No hay sanatorios mentales públicos, ni manicomios funcionando, y en casi todos los hospitales carecen de personal e instalaciones especializadas para tratar este tipo de enfermedades según han denunciado profesionales del ramo de la salud.
En Santo Domingo, como en muchas otras ciudades, pueblos o campos donde aún son más visibles por su menor población, se observan deambulando personas por las calles con todos los síntomas de haber perdido el juicio, gesticulando, hablando y gritando solas, zafaconeando para poder sobrevivir, tiradas en cualquier lugar o durmiendo sobre las duras aceras.
Por su aspecto más que estrafalario, mal vestidos, a veces con puros andrajos, cabelleras largas y barbas muy abundantes totalmente descuidadas, sucios, malolientes, con palos o piedras en las manos, aunque la mayoría no sean peligrosos, infunden mucho temor entre los que se cruzan con ellos e inevitablemente se piensa que podríamos ser agredidos en cualquier momento.
A mí, ver personas así me dan una pena increíble, pienso que por una artera jugada de la naturaleza alguien esté vivo sin vida consigo mismo es una perversa injusticia existencial.

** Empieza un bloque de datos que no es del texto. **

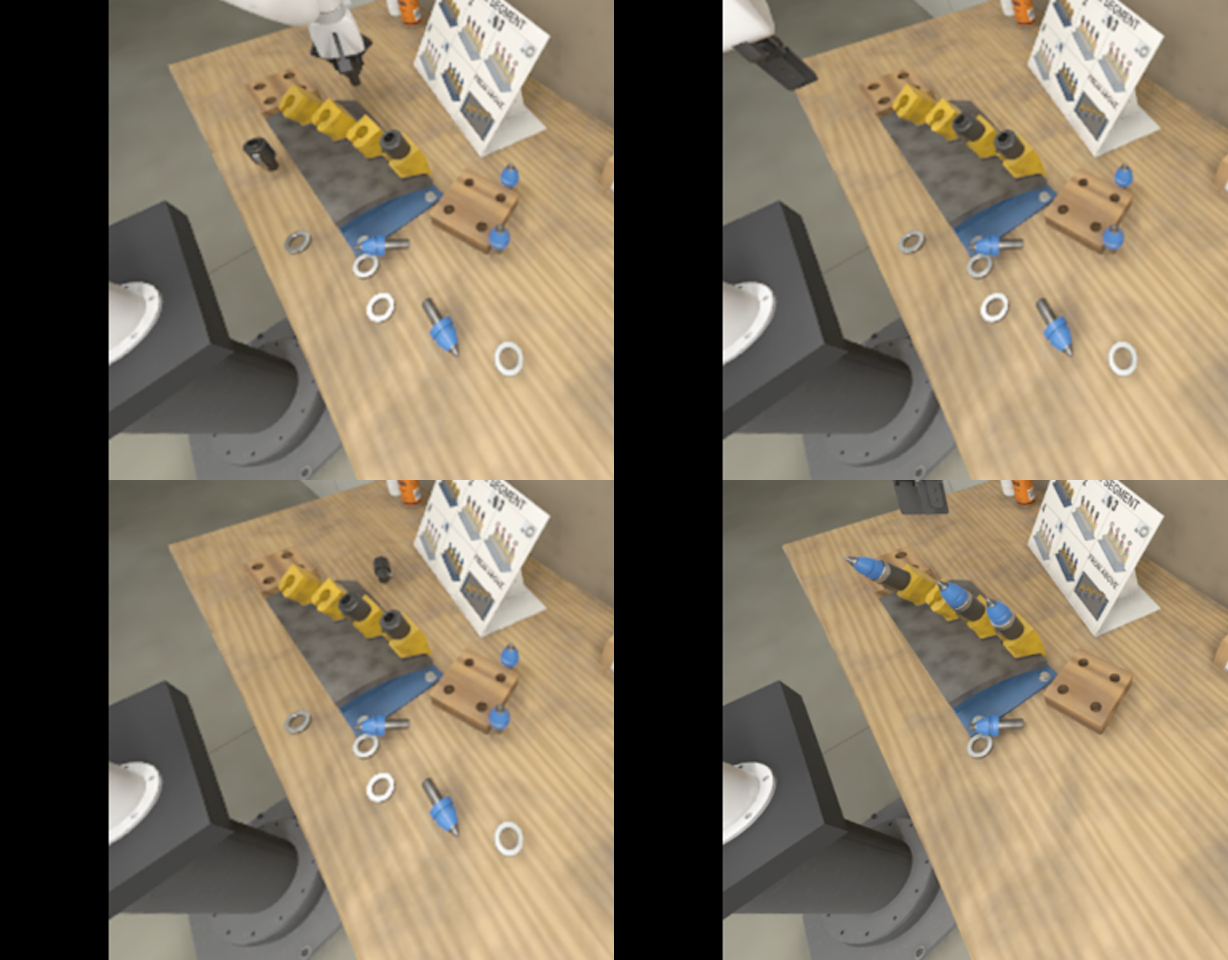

En los recorridos pedestres que suelo hacer todos los días hay veces que me encuentro con locos, no siempre los mismos ni en los mismos lugares pues son en el buen sentido unos ¨pata de perro¨ como dicen los chilenos, ahora están aquí, al rato están allí y mañana ni se sabe dónde.
Había uno de ellos que veía con bastante frecuencia de aspecto no atemorizante sino aterrador de película, además de lo mal vestido y abandonado aspecto, pelo larguísimo y alborotado, barba inmensa, una cara desencajada de insania, abandono y hambre, ojos desorbitados con una mirada fija casi hipnótica capaces de taladrar el acero, una boca muy grande y siempre abierta como dispuesto a devorar a cualquiera sin echarle sal o vinagre, y para el colmo de temores con un palo grueso y largo aferrado a las manos.
Permanecía más echado que sentado, si moverse, sin hablar, sin pedir limosna o ayuda alguna, al pasar lo miraba por curiosidad, por pena y con precaución no fuera a ser… pero las veces que lo vi nunca tuvo ningún gesto o palabra que pudiera infundirme intranquilidad, a la segunda que me crucé con él le dejé un billete de cien pesos en las manos, tal vez pudiera comprarse algo de comida pensé, un pan, una fruta, un snack, y quién sabe si de paso podía ser un posible seguro de vida en caso de un súbito yeyo o ataque, no lo tomó, no dijo nada y siguió con su aspecto hierático más propio de un jeroglífico egipcio, y así lo hice varias de veces más hasta que un día desapareció y no lo volví a ver más.
Dicen con toda razón que el dominicano no pone candado hasta que lo roban. De alguna manera acaba de suceder lo mismo, una falta de cuidados, un loco y una piedra nos han robado una vida. Ahora queremos a toda prisa ponerle el dichoso candado y los dos zapatos a una Cenicienta tan abandonada como compleja. Y los autores del cuento con qué cuento nos van a salir ¿Con el de siempre? Ese ya nos lo sabemos de sobra.